Berdasarkan Analisis survei penduduk antar sensus (SUPAS) 2005 dari Badan Koordinasi Keluarga
Berencana Nasional (BKKBN) didapatkan angka pernikahan di perkotaan lebih rendah dibanding di
pedesaan, untuk kelompok umur 15-19 tahun perbedaannya cukup tinggi yaitu 5,28% di perkotaan
dan 11,88% di pedesaan. Hal ini menunjukkan bahwa wanita usia muda di perdesaan lebih banyak
yang melakukan perkawinan pada usia muda
Akibat dari pernikahan dini terhadap pemenuhan hak-hak anak adalah tidak terpenuhinya hak-hak anak
yang seharusnya didapatkan oleh anak, salah satu yang paling mengkhawatirkan adalah tidak
terpenuhinya hak anak dibidang pendidikan, karena pendidikan sangatlah penting bagi anak untuk bekal
kehidupannya mendatang. Selain itu pendidikan juga berkorelasi dengan tingkat kesejahteraan anak,
semakin rendah pendidikan anak maka tingkat kesejahteraannya pun akan semakin rendah pula. Hak anak
dibindang pendidikan diatur baik dalam hukum internasional maupun hukum nasional.

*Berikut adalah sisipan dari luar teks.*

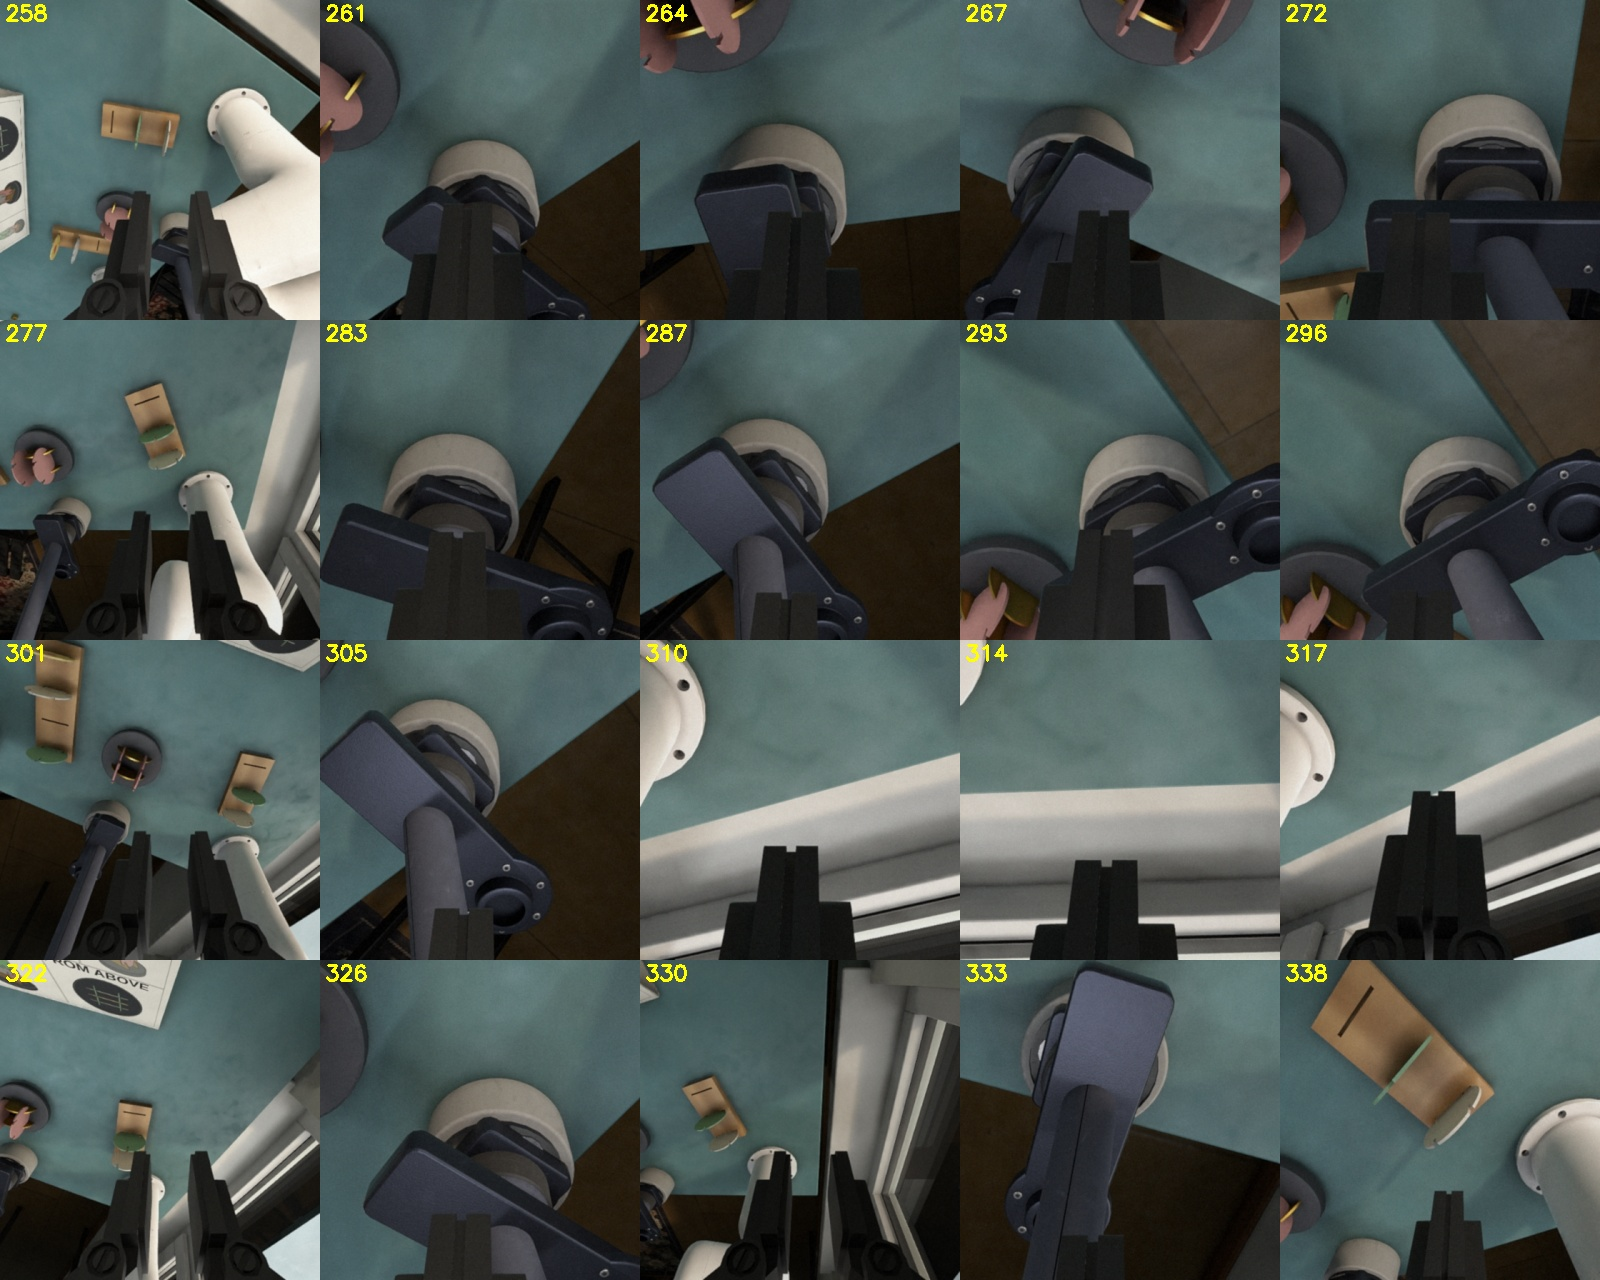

Hak anak
dibindang pendidikan diatur dalam konvensi hak anak pasal 28 dan pasal 29 berikut ini:
Pasal 28
Tiap anak berhak mendapatkan pendidikan yang berkualitas. Pendidikan dasar perlu tersedia gratis,
pendidikan menengah dapat diakses, dan anak didorong menempuh pendidikan hingga ke tingkat
tertinggi yang dimungkinkan. Disiplin yang diterapkan sekolah-sekolah haruslah tetap menghormati hak
dan martabat anak.

Pasal 29
Pendidikan perlu menumbuhkan karakter, bakat, kondisi mental, dan kemampuan fisik anak dan
mengajarkan mereka pemahaman, perdamaian, dan kesetaraan gender dan persahabatan antarmanusia,
dengan tetap menghormati budaya sendiri dan orang lain. Pendidikan perlu menyiapkan anak menjadi
warga aktif di masyarakat bebas.

Selain hukum internasional, hak anak dalam bidang pendidikan juga diatur dalam hukum nasional, hal ini
dapat kita lihat dalam Pasal 9 ayat (1) Undang-Undang Nomor 23 Tahun 2002 menyebutkan bahwa
Setiap anak berhak memperoleh pendidikan dan pengajaran dalam rangka pengembangan pribadinya dan
tingkat kecerdasannya sesuai dengan minat dan bakatnya

Daftar Rujukan:
1. https://www.unicef.org/indonesia/id/konvensi-hak-anak-versi-anak-anak?
gclid=CjwKCAjw2OiaBhBSEiwAh2ZSPxLIoza2HsCHE4FMGyq6_iJiOIuuFcx497Y2nW1m6j0Ccw
S6xiYvORoCytQQAvD_BwE
2. Indonesia, Undang-Undang Perlindungan Anak. UU Nomor 23 Tahun 2002. LN. No. 109 Tahun
2002. TLN. No. 4235
3. Syalis, Elprida Riyyanni, Nunung Nurwati. 2020. “Analisis Dampak Pernikahan Dini Terhadap
Psikologis Anak”. Jurnal Pekerjaan Sosial Vol. 3, No. 1. Hal: 3-4
Demikianlah jawaban diskusi 3 tuton Hukum dan HAM, saya ucapkan terima kasih kepada Ibu Nurul
Fatimah Khasbullah, S.H., LL.M., selaku tutor.